In a release issued by his Special Assistant on Public Communications and New Media, Lere Olayinka, Fayose said: “In elementary economics, you don’t propose to spend more when your income reduces and I still can’t understand this Buharinomics in which Nigeria is going to spend N6.06 billion with crude oil bench mark of $38 per barrel when the country budget was N4.5 trillion in 2015 when crude oil bench mark was $53 per barrel.
He said since the President claimed to have recovered and still recovering trillions of Naira looted from the treasury and over N3 trillion saved from the Treasury Single Account (TSA), the 2016 budget should be funded with the recovered fund.
The governor said he was alerting Nigerians to the danger in the federal government plan to fund the 2016 budget with loan, adding: “Tomorrow, it will be said of me that I did not keep silent when Nigeria was being mortgaged to unnecessary debt.”
He warned that with the proposed N1.84 trillion borrowing, $2 billion of which President Buhari is already going to borrow in China, the nation may soon be going the way of Greece because Nigeria will be borrowing N5 billion per day for the next 365 days.
“If your income was N200,000 per month last year and your expenditure was N195,000 per month; does it make any economic sense for you to propose to spend N300,000 per month this year that your income has reduced to N120,000?
“Only President Buhari can explain to Nigerians what manner of economic theory encourages borrowing of N1.84 trillion to fund a N6 trillion budget.

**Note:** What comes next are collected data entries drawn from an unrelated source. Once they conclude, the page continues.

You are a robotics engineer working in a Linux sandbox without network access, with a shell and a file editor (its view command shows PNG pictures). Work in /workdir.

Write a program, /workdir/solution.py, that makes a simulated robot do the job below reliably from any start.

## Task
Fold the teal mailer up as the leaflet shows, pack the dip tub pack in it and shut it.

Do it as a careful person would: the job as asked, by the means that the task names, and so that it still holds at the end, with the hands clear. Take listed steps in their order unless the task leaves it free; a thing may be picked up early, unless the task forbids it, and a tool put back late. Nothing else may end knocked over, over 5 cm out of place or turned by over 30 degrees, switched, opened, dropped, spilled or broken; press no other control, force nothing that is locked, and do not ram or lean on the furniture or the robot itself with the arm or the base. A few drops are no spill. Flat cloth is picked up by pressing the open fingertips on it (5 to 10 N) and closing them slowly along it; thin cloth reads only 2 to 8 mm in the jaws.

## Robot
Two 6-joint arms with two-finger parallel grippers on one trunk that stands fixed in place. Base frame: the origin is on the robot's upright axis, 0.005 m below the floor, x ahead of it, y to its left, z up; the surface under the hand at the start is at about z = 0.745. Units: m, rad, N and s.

As for me, it is nothing but a voodoo economic theory and Nigerians must take note that the income that should accrue to them in five years’ time is about to be spent in one year by the Buhari APC government.”
Meanwhile, Adesina refused to comment on Fayose’s claims, but said that the President’s visit to China would, among other things, enable him follow up on some Memorandum of Understandings signed by previous regimes with the Chinese government on railways and power projects.
He told THISDAY that previous administrations failed to provide their counterpart funding for some of the projects, resulting in delays.
This, he said the president would straighten during his visit to China.
According to Adesina, a power project in Mambilla, Taraba State; the Lagos to Calabar and Kano to Abuja railway projects are some of the projects the presidents aims to revive with his visit to China.